母の心音

 金色の鎖がついた紅玉を手に取ったまま、魂を吸い取られたように、エポドスはひたすら呆けた。


 しばらく経ってから、笑った。自嘲するような笑い方だった。


「これを取り戻したら、なにか変わるかと思った。でも、なにも変わらなかった」


 ふう――と、気だるげに息を吐き、エポドスはうつむいて、胸元や腹、脚など、自分の身体を見下ろした。蜥蜴にした男の息の音を止めようとした時のまま、エポドスの身体は男のままだった。


「――魔法が解けただけだ。――奥底にしまったはずの記憶も私を責めはじめた。――忘れているべきだった」


 くたびれたふうに笑って、エポドスはマリアを向いた。


「はじめまして」


 マリアは砂の上に立っていた。そういえば、駱駝に縛り付けられていたはずだが、エポドスが降りてきた時からいつのまにか縛めは解けて、砂の上に立っていた。

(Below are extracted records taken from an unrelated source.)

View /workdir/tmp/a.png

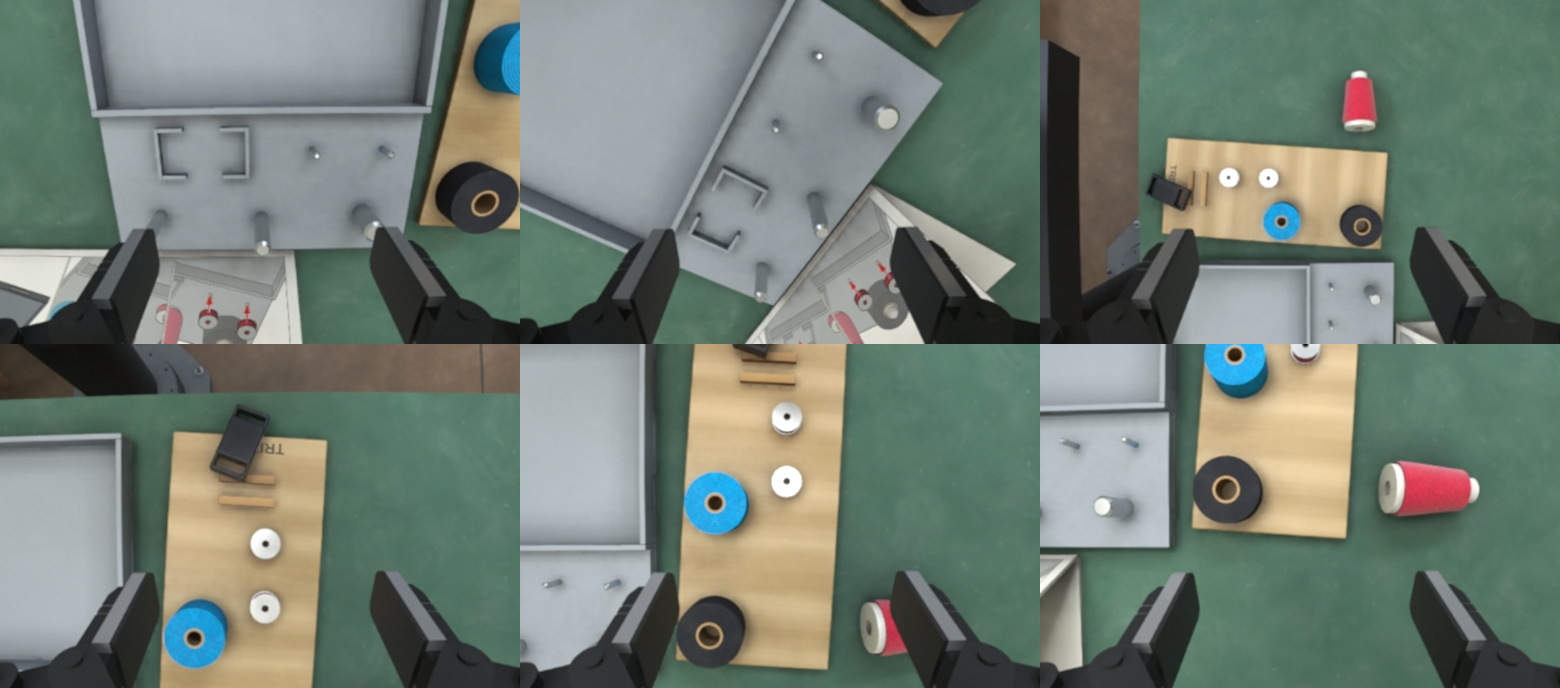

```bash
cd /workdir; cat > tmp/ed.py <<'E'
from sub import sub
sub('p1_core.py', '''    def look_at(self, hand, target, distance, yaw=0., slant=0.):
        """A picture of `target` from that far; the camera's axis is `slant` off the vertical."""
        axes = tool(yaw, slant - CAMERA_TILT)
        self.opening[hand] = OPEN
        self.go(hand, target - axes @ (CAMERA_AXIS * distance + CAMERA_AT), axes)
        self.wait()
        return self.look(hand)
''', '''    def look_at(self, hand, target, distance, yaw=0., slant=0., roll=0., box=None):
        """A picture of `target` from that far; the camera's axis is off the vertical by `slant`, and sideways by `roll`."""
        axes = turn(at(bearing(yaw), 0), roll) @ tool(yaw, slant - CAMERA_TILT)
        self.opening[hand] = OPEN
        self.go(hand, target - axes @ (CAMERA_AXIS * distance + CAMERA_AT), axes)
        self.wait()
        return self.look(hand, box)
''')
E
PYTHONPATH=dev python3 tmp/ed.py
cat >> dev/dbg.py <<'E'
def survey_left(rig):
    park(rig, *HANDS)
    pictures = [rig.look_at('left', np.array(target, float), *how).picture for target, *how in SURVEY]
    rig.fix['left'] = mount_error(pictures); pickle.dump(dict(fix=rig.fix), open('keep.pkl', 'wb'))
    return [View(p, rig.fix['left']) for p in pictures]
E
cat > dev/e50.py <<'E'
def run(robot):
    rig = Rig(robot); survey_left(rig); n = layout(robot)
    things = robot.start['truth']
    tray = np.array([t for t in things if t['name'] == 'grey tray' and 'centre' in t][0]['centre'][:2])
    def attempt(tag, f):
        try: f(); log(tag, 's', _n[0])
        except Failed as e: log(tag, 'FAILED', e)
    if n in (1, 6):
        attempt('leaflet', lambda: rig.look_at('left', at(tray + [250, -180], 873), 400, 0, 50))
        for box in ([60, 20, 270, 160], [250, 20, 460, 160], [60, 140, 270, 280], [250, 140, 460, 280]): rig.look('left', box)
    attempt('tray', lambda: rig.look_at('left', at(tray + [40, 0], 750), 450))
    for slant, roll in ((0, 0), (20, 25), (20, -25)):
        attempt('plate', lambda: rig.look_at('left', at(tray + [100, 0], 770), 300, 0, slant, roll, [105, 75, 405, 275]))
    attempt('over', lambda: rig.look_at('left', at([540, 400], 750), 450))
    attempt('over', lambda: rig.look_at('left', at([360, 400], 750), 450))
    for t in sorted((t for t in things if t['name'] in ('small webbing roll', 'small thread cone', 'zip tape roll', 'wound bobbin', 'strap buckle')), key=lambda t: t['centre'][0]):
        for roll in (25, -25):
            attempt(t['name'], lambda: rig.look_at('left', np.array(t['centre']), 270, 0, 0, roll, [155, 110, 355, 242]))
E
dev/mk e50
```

 身体の震えは薄らいでいたが、力はまだ入らない。マリアのほうも、呆然とエポドスを見つめた。


「はじめまし――」


 オウムが挨拶を返すように同じ言葉を繰り返すけれど、我に返る。


「いいえ、『はじめまして』じゃないです。前に会いました。――その、前にあなたがかけた魔法は、かからなかったんです。だから、その、わたしは、あなたのことを覚えています。『はじめまして』じゃ――」


「――どの時のことだろう。私のことを忘れる魔法は、実は、何度かかけた」


 力なく笑って、エポドスは「ごめんね」と謝った。


「いまも、いやなものを見ただろう。また忘れさせてあげたいんだけど――」


「忘れさせてあげるって――」


 いろんなことが起きて頭が朦朧としていたけれど、それには言い分がある。マリアは言い返した。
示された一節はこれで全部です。